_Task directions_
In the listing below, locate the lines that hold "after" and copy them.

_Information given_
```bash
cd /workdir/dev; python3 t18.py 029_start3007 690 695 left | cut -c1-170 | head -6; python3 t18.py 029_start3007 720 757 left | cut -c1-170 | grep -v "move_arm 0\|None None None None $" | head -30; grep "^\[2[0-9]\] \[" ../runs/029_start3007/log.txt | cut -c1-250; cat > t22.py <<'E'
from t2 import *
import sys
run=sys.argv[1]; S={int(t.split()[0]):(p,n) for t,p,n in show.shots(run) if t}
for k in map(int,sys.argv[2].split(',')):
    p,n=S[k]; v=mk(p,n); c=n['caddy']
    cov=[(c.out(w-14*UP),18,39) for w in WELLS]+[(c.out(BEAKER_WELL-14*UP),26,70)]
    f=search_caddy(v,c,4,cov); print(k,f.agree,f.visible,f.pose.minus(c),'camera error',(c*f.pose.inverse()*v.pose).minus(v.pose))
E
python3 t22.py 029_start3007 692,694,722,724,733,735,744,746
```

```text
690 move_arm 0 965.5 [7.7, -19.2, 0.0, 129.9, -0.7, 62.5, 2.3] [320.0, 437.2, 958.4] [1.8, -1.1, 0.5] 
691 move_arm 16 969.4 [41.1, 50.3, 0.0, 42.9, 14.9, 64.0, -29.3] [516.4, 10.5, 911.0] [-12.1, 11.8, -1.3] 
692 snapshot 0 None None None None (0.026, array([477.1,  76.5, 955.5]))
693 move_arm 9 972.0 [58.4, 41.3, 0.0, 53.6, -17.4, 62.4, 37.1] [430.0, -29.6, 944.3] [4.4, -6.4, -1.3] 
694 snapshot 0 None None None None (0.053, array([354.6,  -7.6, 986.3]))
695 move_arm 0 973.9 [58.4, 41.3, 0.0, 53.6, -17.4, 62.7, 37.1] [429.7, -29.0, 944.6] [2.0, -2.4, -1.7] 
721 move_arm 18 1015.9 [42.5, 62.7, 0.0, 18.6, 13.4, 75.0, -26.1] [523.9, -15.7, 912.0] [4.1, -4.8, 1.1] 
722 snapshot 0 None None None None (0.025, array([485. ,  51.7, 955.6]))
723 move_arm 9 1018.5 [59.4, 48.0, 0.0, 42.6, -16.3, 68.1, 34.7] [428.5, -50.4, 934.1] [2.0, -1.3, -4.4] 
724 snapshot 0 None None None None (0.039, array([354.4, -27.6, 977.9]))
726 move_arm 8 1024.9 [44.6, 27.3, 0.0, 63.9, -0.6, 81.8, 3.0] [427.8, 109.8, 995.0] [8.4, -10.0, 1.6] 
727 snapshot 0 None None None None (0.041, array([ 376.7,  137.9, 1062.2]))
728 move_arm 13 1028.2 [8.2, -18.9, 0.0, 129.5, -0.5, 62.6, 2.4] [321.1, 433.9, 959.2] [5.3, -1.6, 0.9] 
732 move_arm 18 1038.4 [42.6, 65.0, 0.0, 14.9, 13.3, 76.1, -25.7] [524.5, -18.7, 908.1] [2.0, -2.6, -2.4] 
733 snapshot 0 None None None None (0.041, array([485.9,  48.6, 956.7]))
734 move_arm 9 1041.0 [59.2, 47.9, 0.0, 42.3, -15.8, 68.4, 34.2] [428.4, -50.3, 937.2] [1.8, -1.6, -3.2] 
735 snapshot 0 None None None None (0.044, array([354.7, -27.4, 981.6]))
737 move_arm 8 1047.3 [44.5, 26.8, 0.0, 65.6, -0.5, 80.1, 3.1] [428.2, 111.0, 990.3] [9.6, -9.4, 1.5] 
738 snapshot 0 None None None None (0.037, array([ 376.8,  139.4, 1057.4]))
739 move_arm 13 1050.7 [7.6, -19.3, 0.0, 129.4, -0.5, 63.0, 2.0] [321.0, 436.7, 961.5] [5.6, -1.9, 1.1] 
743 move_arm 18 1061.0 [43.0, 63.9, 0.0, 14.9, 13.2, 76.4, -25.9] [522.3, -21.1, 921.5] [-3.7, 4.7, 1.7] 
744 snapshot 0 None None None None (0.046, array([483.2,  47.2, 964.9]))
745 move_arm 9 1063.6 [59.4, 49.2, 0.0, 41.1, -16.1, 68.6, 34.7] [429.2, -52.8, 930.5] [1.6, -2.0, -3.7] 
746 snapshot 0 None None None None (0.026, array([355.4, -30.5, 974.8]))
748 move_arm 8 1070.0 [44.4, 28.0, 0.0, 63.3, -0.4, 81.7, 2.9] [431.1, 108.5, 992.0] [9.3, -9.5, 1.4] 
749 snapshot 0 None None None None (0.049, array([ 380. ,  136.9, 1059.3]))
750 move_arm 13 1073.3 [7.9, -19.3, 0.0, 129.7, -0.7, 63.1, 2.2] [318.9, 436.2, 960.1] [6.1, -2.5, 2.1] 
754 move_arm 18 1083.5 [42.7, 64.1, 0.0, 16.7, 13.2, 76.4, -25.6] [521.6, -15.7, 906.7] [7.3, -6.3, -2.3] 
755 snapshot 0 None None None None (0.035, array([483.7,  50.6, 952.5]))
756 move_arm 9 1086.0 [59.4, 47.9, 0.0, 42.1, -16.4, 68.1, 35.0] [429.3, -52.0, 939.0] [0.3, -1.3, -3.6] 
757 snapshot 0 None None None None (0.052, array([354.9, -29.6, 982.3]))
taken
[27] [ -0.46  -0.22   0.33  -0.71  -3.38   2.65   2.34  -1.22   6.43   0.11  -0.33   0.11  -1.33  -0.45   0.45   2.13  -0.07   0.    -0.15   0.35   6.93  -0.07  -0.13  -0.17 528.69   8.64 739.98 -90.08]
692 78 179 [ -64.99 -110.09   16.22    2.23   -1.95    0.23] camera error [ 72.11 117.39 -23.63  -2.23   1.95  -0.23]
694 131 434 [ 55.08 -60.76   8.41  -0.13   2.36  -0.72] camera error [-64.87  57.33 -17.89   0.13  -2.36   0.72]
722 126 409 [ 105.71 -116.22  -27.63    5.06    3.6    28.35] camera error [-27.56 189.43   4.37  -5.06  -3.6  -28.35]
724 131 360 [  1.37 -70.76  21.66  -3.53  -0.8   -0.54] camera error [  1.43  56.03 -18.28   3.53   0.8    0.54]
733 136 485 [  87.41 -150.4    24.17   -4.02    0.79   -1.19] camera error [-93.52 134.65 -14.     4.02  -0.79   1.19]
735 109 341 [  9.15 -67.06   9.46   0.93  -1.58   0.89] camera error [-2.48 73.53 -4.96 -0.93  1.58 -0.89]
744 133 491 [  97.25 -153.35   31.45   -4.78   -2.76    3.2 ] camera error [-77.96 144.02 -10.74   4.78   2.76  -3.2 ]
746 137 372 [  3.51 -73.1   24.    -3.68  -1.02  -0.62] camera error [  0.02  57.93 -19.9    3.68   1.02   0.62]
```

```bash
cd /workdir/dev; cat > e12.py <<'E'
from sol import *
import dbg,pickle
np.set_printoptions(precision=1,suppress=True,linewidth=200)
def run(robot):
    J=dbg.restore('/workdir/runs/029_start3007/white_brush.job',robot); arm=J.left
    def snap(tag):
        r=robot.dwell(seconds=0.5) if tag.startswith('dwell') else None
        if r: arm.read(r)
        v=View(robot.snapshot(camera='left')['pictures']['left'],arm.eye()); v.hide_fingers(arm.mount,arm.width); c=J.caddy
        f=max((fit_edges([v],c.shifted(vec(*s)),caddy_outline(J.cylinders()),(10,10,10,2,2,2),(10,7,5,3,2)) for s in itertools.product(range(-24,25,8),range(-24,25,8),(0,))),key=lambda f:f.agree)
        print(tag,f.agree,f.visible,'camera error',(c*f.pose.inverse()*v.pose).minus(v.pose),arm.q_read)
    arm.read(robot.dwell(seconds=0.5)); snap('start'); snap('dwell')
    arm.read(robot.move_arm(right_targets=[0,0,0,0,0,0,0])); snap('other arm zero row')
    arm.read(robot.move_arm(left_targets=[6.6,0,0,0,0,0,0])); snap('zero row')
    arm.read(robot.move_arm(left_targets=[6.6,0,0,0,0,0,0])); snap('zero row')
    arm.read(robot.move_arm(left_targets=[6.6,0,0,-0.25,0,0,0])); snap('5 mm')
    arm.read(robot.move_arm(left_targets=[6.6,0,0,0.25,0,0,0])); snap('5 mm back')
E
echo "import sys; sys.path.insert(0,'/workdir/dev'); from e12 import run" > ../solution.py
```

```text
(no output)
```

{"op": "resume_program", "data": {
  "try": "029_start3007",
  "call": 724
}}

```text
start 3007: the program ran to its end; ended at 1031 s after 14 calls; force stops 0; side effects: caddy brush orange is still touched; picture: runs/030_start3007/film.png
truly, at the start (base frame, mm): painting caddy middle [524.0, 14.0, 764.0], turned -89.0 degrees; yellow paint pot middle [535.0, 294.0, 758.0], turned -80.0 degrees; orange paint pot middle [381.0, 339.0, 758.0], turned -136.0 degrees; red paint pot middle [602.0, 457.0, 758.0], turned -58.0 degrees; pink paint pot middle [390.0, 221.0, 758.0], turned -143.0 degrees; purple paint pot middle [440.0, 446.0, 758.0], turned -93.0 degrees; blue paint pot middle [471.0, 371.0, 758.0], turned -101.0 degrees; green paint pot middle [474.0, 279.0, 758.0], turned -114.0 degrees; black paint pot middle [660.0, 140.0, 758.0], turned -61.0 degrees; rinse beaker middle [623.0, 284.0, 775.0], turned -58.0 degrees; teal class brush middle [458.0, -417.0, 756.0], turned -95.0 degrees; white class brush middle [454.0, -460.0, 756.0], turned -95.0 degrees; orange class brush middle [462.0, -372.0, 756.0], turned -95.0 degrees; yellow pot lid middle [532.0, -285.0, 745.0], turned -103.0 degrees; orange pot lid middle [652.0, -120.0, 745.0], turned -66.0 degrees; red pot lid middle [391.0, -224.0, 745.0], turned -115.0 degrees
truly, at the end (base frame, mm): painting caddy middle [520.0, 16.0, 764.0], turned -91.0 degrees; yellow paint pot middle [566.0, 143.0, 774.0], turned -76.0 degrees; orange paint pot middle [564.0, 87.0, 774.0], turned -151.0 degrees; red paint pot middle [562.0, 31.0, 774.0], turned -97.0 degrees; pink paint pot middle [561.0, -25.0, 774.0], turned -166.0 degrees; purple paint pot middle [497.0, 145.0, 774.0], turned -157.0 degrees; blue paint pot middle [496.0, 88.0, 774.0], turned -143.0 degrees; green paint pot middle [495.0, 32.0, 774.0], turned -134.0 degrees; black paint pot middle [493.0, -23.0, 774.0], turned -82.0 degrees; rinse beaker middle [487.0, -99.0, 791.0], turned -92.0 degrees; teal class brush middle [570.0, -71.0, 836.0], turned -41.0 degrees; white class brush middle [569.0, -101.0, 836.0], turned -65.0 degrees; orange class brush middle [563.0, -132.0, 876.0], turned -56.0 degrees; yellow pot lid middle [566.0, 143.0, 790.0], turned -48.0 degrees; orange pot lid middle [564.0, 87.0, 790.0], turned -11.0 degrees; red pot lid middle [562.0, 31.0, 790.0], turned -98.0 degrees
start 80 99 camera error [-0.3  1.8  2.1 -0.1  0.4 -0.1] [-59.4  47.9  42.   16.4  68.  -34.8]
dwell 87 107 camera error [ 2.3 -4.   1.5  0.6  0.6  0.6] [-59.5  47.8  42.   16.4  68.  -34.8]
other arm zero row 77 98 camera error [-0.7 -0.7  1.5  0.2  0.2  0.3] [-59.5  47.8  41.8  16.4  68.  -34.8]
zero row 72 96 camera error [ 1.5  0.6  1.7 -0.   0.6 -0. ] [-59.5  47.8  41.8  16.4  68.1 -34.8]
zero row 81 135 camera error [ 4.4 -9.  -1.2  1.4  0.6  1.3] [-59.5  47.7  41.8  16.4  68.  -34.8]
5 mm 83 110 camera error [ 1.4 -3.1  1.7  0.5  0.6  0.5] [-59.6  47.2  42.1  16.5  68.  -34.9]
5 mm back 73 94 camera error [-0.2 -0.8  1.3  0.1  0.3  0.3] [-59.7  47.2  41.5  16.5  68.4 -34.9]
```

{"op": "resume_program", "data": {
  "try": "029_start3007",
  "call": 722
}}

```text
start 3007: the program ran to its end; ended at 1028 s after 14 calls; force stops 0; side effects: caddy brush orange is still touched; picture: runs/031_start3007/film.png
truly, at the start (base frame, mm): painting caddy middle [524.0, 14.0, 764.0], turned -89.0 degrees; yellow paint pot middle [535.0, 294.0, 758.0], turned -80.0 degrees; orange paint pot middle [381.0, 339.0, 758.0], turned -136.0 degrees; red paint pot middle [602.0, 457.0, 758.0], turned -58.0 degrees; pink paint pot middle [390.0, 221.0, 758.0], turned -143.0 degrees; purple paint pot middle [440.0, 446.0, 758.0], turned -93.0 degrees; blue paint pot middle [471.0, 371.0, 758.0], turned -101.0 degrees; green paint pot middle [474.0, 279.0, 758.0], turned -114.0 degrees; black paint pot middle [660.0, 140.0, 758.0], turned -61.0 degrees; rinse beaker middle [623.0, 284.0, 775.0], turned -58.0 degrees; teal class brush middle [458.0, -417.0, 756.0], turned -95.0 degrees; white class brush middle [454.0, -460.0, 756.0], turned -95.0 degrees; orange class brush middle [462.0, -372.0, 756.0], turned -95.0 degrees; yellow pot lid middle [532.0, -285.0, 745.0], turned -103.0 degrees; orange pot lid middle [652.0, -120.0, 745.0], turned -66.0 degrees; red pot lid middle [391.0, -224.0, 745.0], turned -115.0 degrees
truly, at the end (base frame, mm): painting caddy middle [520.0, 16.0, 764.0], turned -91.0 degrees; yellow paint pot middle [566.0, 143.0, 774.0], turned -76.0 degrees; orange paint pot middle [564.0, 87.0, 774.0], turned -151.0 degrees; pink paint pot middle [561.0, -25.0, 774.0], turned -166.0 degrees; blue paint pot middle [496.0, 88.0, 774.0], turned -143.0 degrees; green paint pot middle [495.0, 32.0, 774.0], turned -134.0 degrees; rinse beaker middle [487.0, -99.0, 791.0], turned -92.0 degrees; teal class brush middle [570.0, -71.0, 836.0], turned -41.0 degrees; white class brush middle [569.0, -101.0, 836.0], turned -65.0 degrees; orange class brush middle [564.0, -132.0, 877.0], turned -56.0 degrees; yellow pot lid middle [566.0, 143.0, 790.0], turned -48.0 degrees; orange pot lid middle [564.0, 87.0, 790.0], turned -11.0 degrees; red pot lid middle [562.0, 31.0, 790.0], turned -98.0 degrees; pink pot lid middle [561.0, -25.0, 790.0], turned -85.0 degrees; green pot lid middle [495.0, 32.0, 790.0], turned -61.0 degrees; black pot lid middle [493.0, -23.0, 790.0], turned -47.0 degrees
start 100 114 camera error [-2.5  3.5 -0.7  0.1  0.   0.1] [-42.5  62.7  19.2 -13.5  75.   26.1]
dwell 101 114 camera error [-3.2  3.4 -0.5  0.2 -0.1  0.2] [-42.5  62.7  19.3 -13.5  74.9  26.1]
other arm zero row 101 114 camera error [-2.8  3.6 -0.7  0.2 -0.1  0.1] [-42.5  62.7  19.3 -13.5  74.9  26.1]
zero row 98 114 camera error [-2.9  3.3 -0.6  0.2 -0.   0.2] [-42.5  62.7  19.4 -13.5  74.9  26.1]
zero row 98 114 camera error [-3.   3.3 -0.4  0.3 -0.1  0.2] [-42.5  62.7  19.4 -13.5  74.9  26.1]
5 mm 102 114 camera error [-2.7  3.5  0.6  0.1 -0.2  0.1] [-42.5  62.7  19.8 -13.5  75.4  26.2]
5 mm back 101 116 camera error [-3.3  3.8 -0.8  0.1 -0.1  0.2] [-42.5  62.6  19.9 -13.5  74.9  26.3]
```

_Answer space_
start 3007: the program ran to its end; ended at 1031 s after 14 calls; force stops 0; side effects: caddy brush orange is still touched; picture: runs/030_start3007/film.png
start 3007: the program ran to its end; ended at 1028 s after 14 calls; force stops 0; side effects: caddy brush orange is still touched; picture: runs/031_start3007/film.png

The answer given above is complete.